What is the spirit of this speech? It was made at time when the whole Indian subcontinent was swayed with communal frenzy; millions of people, both Muslims and Hindus, victims of communal riots. Quaid-e-Azam was stressing communal harmony and peace for the progress of the new nation. He again and again stressed in his memorable speech that there would be no distinction made between Hindus and Muslims on the grounds of religion, caste or creed, but he never said that Islamic principles should not be the guiding factors in the constitution of Pakistan. In fact, he made no reference to the future constitution; he was speaking only against recent communal bitterness between Hindus and Muslims, and said that Hindus would have equality as citizens. Even here he appeal to Islamic ideology. He said that the tolerance and Goodwill that emperor Akbar showed to the non Muslims was not of recent origin; radiated back 13 centuries when the Prophet laid down these principles.

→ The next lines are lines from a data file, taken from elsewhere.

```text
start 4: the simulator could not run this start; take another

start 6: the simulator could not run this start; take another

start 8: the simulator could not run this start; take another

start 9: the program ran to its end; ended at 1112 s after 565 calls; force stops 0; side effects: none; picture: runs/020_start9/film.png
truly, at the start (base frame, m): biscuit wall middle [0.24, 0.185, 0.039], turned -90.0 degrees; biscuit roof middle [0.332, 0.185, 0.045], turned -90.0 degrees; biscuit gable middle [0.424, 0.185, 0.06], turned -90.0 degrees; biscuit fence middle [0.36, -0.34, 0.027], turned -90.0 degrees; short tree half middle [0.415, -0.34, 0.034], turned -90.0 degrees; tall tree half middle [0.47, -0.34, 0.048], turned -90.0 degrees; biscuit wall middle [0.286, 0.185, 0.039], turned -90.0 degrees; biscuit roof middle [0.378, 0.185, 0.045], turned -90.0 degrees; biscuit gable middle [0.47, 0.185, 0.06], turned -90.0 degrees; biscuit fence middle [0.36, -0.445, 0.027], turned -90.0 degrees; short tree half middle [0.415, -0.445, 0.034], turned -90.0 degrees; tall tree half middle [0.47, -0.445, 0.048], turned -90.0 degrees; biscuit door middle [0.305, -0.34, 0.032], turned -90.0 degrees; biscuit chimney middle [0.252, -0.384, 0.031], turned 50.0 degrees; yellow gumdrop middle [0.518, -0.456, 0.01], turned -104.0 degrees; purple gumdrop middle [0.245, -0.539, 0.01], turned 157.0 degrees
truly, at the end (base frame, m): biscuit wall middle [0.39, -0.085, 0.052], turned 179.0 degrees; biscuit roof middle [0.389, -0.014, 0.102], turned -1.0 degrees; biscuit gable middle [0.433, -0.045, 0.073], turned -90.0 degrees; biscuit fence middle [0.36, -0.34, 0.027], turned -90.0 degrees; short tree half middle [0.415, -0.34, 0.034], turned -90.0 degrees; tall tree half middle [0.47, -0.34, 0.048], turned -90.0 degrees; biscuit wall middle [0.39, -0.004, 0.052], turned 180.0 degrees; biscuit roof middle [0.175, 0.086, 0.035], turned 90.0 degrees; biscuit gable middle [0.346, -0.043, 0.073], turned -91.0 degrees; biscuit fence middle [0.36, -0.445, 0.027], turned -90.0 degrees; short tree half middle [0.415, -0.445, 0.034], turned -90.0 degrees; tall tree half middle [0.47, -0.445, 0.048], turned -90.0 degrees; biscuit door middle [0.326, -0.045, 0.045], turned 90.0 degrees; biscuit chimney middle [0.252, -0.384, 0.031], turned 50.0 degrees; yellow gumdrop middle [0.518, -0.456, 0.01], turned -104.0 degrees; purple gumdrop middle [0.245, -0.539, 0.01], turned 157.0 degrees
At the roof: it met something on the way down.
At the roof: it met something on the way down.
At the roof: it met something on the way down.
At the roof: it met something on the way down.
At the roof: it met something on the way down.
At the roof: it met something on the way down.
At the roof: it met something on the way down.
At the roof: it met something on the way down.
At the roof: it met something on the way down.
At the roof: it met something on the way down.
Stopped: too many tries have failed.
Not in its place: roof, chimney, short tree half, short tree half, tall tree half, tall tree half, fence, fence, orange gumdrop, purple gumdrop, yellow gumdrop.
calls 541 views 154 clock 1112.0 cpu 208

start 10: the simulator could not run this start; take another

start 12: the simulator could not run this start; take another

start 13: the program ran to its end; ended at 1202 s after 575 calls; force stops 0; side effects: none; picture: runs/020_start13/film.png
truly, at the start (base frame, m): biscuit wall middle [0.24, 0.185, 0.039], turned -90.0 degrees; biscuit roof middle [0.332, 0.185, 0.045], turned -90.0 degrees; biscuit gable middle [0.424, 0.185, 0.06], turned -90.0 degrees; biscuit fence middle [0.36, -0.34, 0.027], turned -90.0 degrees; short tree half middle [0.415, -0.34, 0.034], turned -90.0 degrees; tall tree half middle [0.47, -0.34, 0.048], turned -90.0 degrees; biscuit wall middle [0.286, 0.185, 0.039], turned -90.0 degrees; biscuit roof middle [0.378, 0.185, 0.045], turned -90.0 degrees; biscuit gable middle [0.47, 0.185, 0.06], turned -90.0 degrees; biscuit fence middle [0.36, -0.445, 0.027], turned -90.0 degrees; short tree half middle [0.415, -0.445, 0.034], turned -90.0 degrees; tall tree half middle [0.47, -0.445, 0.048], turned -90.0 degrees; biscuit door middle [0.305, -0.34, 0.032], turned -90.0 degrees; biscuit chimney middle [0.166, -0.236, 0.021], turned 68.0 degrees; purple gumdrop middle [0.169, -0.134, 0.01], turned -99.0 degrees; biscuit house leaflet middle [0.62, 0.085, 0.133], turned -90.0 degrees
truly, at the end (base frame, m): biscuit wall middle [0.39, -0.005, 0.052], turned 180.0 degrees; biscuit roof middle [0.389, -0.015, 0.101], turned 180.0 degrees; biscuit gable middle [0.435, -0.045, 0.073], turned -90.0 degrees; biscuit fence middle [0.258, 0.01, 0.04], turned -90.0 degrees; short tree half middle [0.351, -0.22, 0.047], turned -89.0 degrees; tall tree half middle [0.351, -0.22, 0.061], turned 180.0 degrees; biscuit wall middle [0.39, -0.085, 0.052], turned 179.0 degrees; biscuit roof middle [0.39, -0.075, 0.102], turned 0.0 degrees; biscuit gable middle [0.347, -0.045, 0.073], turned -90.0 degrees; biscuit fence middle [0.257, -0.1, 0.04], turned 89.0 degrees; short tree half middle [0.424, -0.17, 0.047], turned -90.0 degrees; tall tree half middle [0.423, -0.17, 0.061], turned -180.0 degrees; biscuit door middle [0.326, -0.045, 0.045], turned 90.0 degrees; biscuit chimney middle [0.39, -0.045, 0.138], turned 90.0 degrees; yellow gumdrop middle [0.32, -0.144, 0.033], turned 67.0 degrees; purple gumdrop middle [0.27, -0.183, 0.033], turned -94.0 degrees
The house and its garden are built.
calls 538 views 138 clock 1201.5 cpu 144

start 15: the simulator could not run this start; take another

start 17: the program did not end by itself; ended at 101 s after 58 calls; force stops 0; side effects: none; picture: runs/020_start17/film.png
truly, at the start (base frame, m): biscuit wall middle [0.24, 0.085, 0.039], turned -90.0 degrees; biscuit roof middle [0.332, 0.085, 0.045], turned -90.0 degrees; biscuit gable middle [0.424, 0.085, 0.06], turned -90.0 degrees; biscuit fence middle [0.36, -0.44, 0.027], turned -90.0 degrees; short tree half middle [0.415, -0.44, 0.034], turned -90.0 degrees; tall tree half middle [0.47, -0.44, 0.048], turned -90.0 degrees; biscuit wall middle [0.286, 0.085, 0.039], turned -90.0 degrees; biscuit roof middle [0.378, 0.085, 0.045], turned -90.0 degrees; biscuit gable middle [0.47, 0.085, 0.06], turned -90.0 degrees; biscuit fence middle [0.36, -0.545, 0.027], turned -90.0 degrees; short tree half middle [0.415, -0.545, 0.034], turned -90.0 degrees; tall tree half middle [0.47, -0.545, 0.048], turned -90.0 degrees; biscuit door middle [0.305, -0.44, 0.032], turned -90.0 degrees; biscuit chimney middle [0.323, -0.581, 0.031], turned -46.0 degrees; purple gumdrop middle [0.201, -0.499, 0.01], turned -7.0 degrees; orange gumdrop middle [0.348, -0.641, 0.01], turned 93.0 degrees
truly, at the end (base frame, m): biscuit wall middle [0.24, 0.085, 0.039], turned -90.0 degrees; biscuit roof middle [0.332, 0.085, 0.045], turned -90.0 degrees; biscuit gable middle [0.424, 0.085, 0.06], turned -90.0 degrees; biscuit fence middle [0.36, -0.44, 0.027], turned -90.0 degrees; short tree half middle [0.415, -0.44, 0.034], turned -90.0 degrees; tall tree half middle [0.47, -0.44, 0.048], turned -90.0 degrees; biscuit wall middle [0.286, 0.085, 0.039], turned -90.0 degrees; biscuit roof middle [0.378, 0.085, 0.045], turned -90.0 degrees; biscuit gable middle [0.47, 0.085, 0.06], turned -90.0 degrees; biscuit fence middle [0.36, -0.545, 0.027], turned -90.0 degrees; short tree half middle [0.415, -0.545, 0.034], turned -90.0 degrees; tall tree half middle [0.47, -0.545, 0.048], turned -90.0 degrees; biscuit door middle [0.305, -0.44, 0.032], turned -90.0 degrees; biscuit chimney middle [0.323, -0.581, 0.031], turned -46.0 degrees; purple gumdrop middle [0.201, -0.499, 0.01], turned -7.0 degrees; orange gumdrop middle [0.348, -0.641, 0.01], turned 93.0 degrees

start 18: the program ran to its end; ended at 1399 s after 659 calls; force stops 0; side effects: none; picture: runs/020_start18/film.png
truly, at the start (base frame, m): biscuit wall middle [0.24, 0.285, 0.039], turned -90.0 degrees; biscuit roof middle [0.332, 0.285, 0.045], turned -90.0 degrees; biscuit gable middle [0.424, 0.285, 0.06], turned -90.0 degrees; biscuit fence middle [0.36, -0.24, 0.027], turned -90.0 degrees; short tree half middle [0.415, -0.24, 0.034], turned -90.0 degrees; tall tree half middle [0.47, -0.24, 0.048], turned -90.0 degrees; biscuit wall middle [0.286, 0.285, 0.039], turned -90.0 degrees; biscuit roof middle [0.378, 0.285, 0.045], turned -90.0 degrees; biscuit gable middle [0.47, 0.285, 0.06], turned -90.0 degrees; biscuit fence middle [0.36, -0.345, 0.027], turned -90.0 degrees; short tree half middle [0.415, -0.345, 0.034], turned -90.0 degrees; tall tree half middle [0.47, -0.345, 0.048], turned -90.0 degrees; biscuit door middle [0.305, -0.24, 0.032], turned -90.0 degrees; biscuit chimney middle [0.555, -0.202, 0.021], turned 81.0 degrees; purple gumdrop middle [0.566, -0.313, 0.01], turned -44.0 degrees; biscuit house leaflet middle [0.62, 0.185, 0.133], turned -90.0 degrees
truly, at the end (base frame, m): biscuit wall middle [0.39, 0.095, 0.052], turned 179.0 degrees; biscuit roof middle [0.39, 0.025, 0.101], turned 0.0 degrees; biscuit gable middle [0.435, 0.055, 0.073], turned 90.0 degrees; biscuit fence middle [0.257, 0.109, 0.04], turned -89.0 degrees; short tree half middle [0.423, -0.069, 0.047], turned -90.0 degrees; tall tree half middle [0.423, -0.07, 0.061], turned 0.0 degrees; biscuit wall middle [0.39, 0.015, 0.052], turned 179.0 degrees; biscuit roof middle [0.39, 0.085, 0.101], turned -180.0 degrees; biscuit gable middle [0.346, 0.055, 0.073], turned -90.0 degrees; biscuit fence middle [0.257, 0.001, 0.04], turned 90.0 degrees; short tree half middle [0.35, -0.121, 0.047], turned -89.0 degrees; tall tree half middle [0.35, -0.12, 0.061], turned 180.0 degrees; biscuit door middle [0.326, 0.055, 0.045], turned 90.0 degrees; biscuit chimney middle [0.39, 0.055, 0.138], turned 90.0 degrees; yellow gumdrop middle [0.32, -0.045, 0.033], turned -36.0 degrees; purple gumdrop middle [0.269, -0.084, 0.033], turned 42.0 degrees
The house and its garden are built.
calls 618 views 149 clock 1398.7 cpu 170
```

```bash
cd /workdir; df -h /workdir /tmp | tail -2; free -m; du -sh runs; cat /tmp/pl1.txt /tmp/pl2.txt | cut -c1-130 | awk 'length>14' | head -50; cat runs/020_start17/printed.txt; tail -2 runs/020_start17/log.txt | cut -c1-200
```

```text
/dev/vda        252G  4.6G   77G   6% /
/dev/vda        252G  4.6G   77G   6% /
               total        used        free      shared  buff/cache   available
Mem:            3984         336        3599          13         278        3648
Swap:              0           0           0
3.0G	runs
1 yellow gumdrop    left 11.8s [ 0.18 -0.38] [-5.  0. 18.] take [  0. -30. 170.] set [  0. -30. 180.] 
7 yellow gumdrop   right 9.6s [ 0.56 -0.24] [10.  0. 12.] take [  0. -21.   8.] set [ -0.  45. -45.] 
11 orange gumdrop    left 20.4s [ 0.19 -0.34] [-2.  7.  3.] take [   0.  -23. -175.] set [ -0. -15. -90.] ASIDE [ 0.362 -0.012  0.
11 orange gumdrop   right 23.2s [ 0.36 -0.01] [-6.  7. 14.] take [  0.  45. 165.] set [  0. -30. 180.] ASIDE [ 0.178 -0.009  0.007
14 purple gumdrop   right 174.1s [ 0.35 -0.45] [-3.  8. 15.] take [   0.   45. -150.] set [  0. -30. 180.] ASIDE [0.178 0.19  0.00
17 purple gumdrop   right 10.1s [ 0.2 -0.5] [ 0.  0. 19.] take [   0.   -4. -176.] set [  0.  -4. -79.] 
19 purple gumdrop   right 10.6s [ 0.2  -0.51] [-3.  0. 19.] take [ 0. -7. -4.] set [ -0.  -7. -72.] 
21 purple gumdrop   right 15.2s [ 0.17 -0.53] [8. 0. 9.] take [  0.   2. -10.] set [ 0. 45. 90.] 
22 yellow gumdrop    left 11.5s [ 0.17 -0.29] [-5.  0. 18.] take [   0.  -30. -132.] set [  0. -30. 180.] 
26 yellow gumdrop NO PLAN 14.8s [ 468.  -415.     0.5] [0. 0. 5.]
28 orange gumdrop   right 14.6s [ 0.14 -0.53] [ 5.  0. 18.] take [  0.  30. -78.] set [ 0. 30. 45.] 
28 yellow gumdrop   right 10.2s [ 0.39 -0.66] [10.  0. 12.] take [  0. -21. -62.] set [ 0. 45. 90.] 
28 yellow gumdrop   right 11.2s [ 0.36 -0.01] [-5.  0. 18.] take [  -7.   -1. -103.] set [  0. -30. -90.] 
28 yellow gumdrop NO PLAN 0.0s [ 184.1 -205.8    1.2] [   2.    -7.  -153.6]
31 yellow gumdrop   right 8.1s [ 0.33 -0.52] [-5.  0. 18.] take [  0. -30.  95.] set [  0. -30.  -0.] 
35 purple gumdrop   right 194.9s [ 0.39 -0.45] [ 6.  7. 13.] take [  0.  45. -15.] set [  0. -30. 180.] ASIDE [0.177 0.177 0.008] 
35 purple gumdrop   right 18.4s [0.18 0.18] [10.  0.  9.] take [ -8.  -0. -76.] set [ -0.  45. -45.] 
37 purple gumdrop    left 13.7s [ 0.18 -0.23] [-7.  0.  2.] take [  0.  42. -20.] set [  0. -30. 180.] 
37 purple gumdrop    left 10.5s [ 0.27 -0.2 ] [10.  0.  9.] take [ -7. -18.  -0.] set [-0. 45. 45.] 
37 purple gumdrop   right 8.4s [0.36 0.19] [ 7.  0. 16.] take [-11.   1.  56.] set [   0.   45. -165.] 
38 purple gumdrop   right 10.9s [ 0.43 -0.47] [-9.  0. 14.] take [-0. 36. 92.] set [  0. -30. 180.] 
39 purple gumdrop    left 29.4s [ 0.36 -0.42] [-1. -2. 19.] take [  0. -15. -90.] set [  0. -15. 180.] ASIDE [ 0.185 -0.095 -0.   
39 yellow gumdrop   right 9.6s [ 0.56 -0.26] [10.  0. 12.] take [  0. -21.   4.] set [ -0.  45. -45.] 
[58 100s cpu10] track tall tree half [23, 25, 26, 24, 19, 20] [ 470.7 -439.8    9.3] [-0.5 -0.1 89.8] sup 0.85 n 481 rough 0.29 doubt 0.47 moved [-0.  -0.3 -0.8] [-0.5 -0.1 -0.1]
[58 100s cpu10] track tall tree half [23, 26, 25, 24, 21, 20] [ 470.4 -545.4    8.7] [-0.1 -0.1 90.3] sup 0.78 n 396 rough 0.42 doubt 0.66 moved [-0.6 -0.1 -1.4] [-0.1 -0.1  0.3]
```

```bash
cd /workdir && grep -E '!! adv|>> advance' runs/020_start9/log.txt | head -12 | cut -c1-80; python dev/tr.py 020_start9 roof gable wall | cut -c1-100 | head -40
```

Affirmation of Islamic Nature of Future Constitution

The Quaid e Azam expressed his views on the character of future constitution in another important speech. In a broadcast talk to people of United States in February 1948, he declared:

“The constitution of Pakistan has yet to be framed by Pakistan’s constituent assembly. I do not know what the ultimate shape of this constitution is going to be but I am sure that it will be a democratic type, embodying the essential principles of Islam; Islam and its idealism have taught us democracy; it has taught equality of men, justice and fair play to everybody. We are inheritors of these glorious traditions, and are fully alive to our responsibilities and obligations as framers of future constitution of Pakistan.” But he also emphatically denied that Pakistan would be run by ulema. In any case Pakistan is not going to be a theocratic state to be ruled by priests with a divine mission. We have many non-Muslims—Hindus, Christians, and Parsis — but they are all Pakistanis. They will enjoy the same rights and privileges as any other citizens and will play their rightful part in the affairs of Pakistan.

Jinnah’s views on Islamic state are further corroborated by several historical events and documents, and statements. Addressing the Karachi Bar Association on 25th January 1948, on the occasion of 12th Rabbi Ul Awwal, Quaid E Azam said:

“I fail to understand why some people indulge in the mischievous propaganda whether or not the constitution will be in accordance with the Islamic Shariah. Islam today is as much practicable religion as it was 1300 years ago, it is a standard bearer of democracy. It is Islam which guarantees justice, fair play and equal rights to everyone. And the whole world will see that we will frame a constitution in accordance with it.


What do these various utterances of the founder of Pakistan indicate? It seems to us that he was anxious to give Islamic ideology a dynamic interpretation, and to him, making Pakistan and Islamic statement basing it up on Islamic principles, particularly the principles of equality, brotherhood and social Justice. He found these principles of Islam not incompatible with the democratic ideals. What he tried to imply is that Pakistan should not be Islamic and democratic possessing these qualities as two distinct and separate attributes. But that it should be through the democratic process. Islamic democracy becomes an aspect of its Islamicness a part of definition of Islamic state.

The demand for an Islamic state, therefore, has its roots in the Pakistan movement itself and if Pakistani Muslims are asked what kind of country they wish Pakistan to be, the majority of them are likely to answer ‘Islamic’. There is fairly general accord on this.